TEX_{86}^{L} employs a combination of GDGTs that is different from TEX_{86}^{H}, removing GDGT-3 from the numerator and excluding cren' entirely:

$\text{GDGT ratio-1}=\tfrac{[\text{GDGT-2}]}{[\text{GDGT-1}]+[\text{GDGT-2}]+[\text{GDGT-3}]}$

GDGT ratio-1 is correlated to SST using the calibration equation:
TEX_{86}^{L} = 67.5×log(GDGT ratio-1) + 46.9.
TEX_{86}^{L}has a calibration error of ±4 °C and is based upon 396 core-top sediment samples.

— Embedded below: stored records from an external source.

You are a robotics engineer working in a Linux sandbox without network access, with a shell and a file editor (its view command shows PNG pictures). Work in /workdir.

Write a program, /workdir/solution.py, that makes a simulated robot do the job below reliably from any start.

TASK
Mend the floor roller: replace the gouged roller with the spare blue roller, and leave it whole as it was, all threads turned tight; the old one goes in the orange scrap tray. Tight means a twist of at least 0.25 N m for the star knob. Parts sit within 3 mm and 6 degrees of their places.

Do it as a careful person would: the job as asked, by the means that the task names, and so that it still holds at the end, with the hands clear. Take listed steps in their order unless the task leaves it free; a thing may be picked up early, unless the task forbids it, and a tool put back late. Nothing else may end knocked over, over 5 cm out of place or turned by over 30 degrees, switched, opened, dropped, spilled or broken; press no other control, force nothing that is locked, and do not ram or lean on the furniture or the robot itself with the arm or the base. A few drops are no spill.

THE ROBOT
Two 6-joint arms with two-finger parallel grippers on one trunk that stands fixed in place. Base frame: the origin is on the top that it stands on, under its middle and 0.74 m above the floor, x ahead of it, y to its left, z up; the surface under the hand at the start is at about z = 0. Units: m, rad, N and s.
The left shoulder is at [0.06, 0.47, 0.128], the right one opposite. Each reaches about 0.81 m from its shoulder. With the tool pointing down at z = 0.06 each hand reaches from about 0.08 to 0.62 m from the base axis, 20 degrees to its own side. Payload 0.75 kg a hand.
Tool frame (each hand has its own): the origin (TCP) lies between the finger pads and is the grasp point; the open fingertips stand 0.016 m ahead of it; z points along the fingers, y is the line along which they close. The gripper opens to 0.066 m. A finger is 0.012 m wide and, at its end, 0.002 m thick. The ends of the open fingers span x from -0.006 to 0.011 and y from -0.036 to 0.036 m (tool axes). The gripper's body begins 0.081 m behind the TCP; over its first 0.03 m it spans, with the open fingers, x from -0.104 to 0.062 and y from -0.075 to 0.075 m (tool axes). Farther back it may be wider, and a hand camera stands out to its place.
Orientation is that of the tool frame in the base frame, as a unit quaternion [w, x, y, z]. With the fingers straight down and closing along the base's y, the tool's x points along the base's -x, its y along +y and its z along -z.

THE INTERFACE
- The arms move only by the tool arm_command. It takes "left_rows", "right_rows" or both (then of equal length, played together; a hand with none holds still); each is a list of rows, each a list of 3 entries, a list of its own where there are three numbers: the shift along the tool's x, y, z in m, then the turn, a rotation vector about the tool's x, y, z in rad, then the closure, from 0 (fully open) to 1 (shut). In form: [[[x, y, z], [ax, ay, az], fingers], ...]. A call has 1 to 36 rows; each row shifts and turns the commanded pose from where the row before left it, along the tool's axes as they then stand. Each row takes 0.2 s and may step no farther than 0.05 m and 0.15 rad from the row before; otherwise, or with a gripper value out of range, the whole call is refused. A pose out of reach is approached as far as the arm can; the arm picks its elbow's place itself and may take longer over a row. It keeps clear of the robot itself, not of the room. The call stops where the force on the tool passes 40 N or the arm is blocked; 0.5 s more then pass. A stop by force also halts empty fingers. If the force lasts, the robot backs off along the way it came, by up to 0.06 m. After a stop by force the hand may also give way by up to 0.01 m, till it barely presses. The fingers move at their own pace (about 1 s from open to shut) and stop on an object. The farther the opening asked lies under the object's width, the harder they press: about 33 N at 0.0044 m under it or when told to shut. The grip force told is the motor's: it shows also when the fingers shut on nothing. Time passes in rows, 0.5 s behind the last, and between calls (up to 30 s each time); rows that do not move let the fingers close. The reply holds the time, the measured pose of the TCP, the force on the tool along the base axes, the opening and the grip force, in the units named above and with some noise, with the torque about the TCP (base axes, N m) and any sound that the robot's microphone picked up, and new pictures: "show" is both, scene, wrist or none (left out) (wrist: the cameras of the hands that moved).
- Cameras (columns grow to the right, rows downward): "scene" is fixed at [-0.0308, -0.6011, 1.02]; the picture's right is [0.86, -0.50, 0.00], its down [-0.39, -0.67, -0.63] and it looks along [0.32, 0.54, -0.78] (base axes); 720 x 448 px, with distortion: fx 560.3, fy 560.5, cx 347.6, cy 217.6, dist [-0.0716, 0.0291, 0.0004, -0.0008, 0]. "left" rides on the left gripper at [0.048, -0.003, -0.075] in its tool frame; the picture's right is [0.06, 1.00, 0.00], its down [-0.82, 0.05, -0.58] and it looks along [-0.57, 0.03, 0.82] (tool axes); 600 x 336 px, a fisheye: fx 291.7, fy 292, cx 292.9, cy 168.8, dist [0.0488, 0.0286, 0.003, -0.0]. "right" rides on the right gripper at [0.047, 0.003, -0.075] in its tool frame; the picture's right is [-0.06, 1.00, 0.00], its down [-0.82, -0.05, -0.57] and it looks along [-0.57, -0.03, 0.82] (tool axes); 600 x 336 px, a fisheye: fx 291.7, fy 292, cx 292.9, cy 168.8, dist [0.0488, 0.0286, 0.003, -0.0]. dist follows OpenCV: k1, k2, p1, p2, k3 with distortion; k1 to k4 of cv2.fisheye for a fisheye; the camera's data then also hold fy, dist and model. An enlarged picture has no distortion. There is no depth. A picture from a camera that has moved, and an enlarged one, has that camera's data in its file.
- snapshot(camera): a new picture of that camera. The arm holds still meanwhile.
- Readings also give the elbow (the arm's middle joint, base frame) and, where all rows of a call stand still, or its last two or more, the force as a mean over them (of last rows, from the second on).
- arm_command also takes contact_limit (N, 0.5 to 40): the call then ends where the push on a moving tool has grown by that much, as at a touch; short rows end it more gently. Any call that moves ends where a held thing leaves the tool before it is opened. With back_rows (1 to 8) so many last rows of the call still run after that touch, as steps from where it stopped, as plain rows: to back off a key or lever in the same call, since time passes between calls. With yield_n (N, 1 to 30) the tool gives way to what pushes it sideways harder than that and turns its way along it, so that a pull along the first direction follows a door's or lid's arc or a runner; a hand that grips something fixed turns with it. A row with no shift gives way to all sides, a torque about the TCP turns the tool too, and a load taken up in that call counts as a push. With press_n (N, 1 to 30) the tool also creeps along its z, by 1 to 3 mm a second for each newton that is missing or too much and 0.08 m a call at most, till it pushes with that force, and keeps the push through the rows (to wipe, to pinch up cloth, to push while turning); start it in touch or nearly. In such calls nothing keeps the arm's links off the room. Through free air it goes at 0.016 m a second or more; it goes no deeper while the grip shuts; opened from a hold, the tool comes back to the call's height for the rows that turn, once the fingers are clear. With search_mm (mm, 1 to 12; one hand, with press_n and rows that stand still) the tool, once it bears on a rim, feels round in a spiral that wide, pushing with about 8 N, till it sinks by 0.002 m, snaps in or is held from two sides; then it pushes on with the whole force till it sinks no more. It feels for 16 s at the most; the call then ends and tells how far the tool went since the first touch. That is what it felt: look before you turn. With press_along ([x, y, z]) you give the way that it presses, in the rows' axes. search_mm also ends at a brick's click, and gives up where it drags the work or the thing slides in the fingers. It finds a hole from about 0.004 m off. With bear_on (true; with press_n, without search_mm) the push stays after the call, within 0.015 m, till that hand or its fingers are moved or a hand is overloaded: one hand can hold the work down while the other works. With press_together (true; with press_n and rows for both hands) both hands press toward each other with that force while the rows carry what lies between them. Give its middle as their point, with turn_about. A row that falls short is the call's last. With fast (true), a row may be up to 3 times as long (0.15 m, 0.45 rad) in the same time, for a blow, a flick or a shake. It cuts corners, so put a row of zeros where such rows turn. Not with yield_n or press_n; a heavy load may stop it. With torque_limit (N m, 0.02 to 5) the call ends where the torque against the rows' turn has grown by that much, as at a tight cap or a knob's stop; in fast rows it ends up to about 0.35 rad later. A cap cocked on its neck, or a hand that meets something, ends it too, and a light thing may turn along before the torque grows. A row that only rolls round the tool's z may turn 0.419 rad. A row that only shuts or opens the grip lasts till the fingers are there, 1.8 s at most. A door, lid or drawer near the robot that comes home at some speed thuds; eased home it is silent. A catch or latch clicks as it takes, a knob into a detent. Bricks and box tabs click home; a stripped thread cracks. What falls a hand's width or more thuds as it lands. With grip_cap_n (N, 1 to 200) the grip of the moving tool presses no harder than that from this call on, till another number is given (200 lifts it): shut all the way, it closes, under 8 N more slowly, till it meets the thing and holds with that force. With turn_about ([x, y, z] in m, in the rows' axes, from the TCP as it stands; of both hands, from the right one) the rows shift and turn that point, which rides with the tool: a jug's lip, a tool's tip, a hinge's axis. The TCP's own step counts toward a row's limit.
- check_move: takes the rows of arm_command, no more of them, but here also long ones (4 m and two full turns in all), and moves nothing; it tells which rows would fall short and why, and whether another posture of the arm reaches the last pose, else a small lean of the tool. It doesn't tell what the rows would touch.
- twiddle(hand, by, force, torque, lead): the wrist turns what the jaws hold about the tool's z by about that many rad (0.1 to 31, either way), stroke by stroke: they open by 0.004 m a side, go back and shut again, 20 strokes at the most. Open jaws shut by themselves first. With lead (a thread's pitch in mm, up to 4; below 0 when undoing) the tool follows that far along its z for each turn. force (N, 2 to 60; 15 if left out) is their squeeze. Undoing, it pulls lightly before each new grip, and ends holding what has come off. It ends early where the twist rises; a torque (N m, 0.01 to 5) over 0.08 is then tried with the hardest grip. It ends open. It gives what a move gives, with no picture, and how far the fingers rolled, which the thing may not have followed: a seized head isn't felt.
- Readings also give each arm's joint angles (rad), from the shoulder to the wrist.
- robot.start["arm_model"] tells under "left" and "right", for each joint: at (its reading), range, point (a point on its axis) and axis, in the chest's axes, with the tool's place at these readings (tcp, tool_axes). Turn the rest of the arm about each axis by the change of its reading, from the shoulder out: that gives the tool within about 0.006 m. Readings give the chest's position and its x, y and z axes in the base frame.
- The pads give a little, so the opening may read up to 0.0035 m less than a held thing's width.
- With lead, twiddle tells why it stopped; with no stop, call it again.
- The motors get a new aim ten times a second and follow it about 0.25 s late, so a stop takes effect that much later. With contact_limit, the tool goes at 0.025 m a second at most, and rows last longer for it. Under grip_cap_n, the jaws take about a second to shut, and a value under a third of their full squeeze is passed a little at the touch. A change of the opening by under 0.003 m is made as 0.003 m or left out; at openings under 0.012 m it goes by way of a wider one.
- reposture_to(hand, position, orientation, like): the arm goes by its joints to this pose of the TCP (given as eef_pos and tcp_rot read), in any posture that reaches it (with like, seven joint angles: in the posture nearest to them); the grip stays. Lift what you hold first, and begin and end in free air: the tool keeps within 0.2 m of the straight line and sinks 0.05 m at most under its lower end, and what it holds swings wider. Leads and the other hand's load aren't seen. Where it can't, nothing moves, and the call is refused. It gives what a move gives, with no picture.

Other calibrations exist (including 1/TEX_{86}, TEX_{86}' and pTEX_{86} ) and should be considered when reconstructing temperature.

==Caveats==
There are several caveats to this proxy and this list is by no means exhaustive. For more information, consult Schouten et al. 2013.

===Terrestrial input===
The branched vs isoprenoidal tetratether (BIT) index can used to measure the relative fluvial input of terrestrial organic matter (TOM) into the marine realm. The BIT index is based upon the premise that crenarchaeol is derived from marine-dwelling Nitrososphaerota and branched GDGTs are derived from terrestrial soil bacteria. When BIT values exceed 0.4, a deviation of >2 °C is incorporated into TEX_{86}-based SST estimates. However, isoprenoidal GDGTs can be synthesised on land (by terrestrial archaea) and can render BIT values unreliable; isoGDGT becomes more abundant with higher soil pH. A strong co-variation between GDGT-4 and branched GDGTs in modern marine and freshwater environments also suggests a common or mixed source for isoprenoidal and branched GDGTs (Fietz et al., 2012).

===Anaerobic oxidation of methane (AOM)===
The Methane Index (MI) was proposed to help distinguish the relative input of methanotrophic Euryarchaeota in settings characterised by diffuse methane flux and anaerobic oxidation of methane (AOM). These sites are characterised by a distinct GDGT distribution, namely the predominance of GDGT-1. -2 and -3. High MI values (>0.5) reflect high rates of gas-hydrate-related AOM.

===Degradation===
Thermal maturity is only thought to affect GDGTs when temperature exceed 240 °C. This can be tested using a ratio of specific hopane isomers. Oxic degradation, which is a selective process and degrades compounds at different rates, has been shown to affect TEX_{86} values and can bias SST values by up to 6 °C.

==Application==
The oldest TEX_{86} record is from the middle Jurassic (~160Ma) and indicates relatively warm sea surface temperatures. TEX_{86} has been used to reconstruct temperature throughout the Cenozoic era (65–0 Ma) and is useful when other SST proxies are diagenetically altered (e.g. planktonic foraminifera) or absent (e.g. alkenones).

===Eocene===
TEX_{86} has been extensively used to reconstruct Eocene (55-34Ma) SST. During the early Eocene, TEX_{86} values indicate warm high southern hemisphere latitude SSTs (20-25 °C) in agreement with other, independently derived proxies (e.g. alkenones, CLAMP, Mg/Ca). During the middle and late Eocene, high southern latitude sites cooled while the tropics remained stable and warm. Possible reasons for this cooling include long-term changes in carbon dioxide and/or changes in gateway reorganisation (e.g. Tasman Gateway, Drake Passage).